However, given issues with multifinality—that is, the combinatorial effect of multiple risk factors being associated with any given set of outcomes—Dodge and Pettit (2003) highlight that researchers should articulate the conditions under which a specific component may be associated with externalizing outcomes, accounting for other components that may also be associated. The authors recommend simultaneously testing multiple risk factors, highlighting the specific component under investigation. Such approaches would allow for robust testing of the unique contributions of one component of the model under investigation—in the present case, physiological dysregulation—above and beyond other components of theoretical importance. Following this guidance, in the present work, we investigated the effect of physiological dysregulation on clinical externalizing status while controlling for the previously well-documented roles of sympathy (emotional component) and inhibitory control (cognitive component).

The Present Study

In this work, we assessed how dynamic RMSSD across short-term intervals may distinguish 8- to 12-year-old children with versus without externalizing difficulties.

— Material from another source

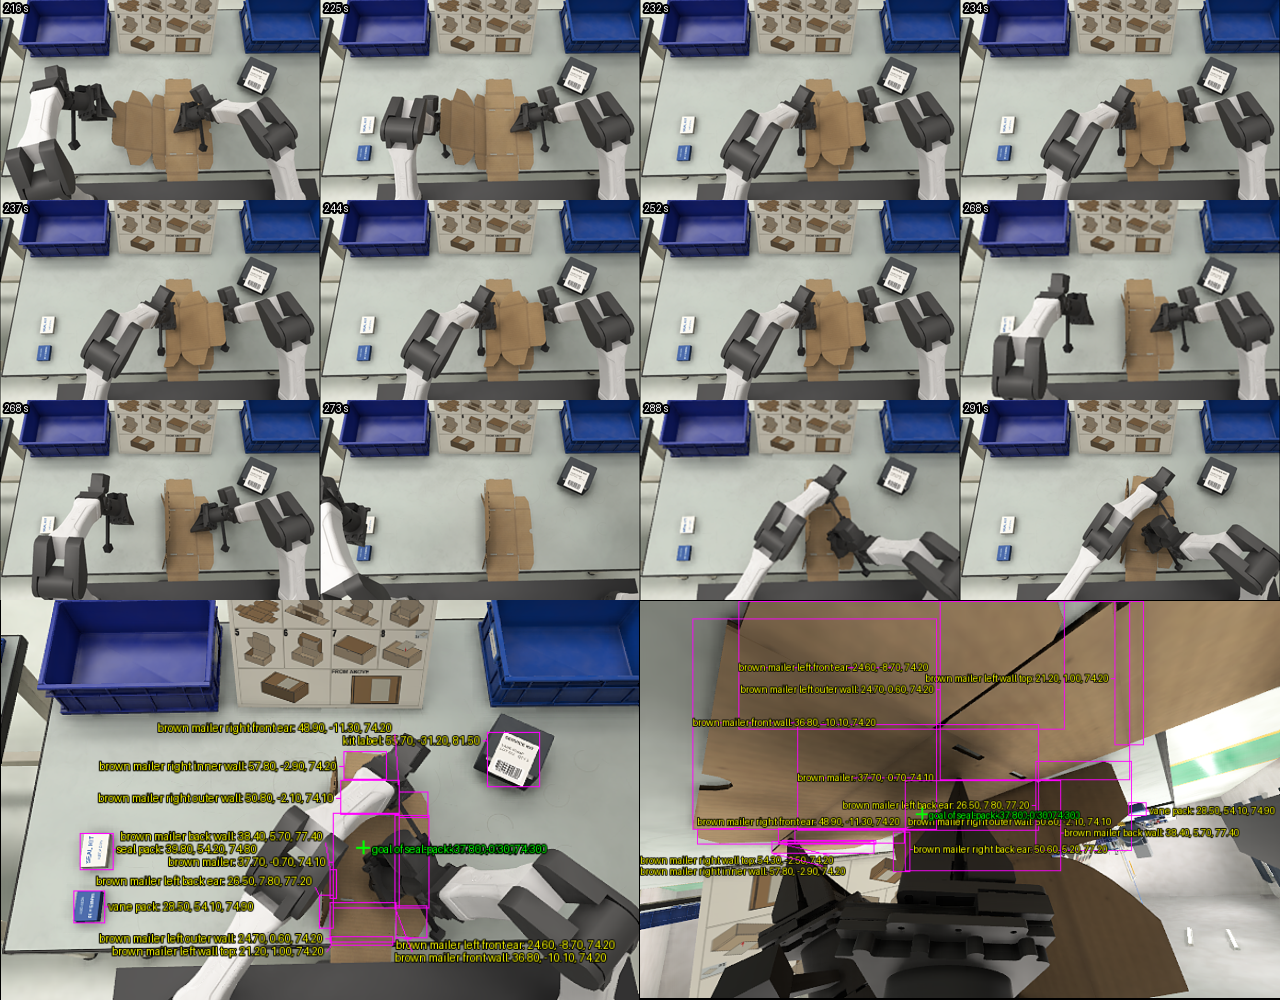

We collected intensive longitudinal electrocardiogram data from children as they responded to hypothetical social transgression scenarios, and compared clinical and community samples of children in two ways: (1) absolute or mean levels of RMSSD across the scenarios and (2) variability or fluctuations in RMSSD across the scenarios. The latter was a novel component of particular interest, as we binned children’s RMSSD into 15 5-s intervals across the transgressions, resulting in an intensive longitudinal dataset that could be used to accurately model short-term variability (Hamaker et al., 2015). With 5-s intervals, we adopted an exploratory approach that used shorter timespans compared to typical physiological regulation studies. Our initial assessments demonstrated that with our sample size (120 participants), 15 timepoints of measurement would be sufficient to satisfy the minimum requirements of DSEM (McNeish & Hamaker, 2020; Schultzberg & Muthen, 2018). In order to extract this number of timepoints from our experimental task, our data was parsed into 5-s intervals.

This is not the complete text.